Quando encontro Regina nesse mesmo dia, por volta das 21h, ela está preparada pra dormir na frente do Unibanco, localizado na Rua Andradas. O lugar em que vai se deitar está protegido com pedaços de papelão, que servem como cama. A noite está fria,e Regina possui somente um pequeno pano, com o qual cobre os pés. Apesar da situação em que se encontra, ela se arruma. Suas unhas estão pintadas com um esmalte já envelhecido e faz tranças no cabelo.

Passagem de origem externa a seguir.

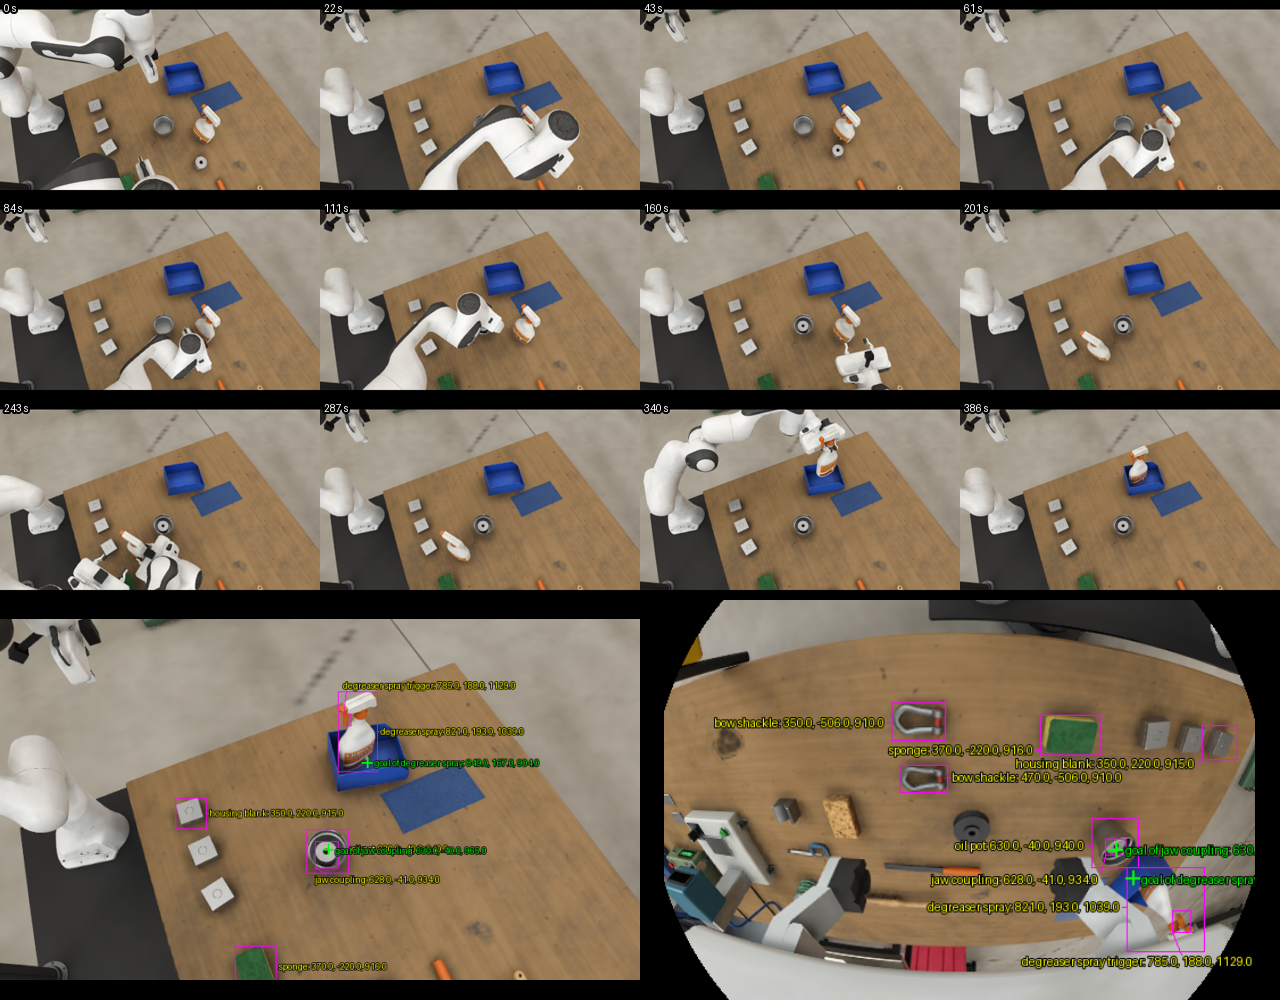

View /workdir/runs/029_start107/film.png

Com 52 anos, Regina vai dormir na rua. O mais estranho, porém, é que ela diz possuir uma casa, que sabe precisar onde fica: rua 48, número 439, Vila Carlota em Viamão. Foi de lá que afirma ter saído no final da manhã em busca de esmolas e de comida. Sem ter como se alimentar, vai até Porto Alegre com a esperança de encontrar mais do que as migalhas que come do lixo de sua cidade. Várias vezes, sem obter sucesso na tentativa de carona em ônibus, ela faz esse caminho. Já chegou a desmaiar de fome. Em uma ocasião, diz ter caído e agonizado tanto, que sua boca expeliu uma água esverdeada, restos da única refeição que havia feito naquele dia: salada verde tirada de uma lixeira.
Casa e família
A necessidade de procurar meios de sobrevivência, no entanto, não é recente. Desde que o marido a abandonou com quatro filhos, Regina tem dificuldades para garantir o seu sustento. O antigo companheiro, que já a bateu, não é alvo de críticas, pois nunca a tinha deixado passar fome. Porém, a estabilidade que acreditava possuir estando casada foi dissipada quando, há cerca de 26 anos, ele avisou que estava saindo para ir à venda e nunca mais voltou.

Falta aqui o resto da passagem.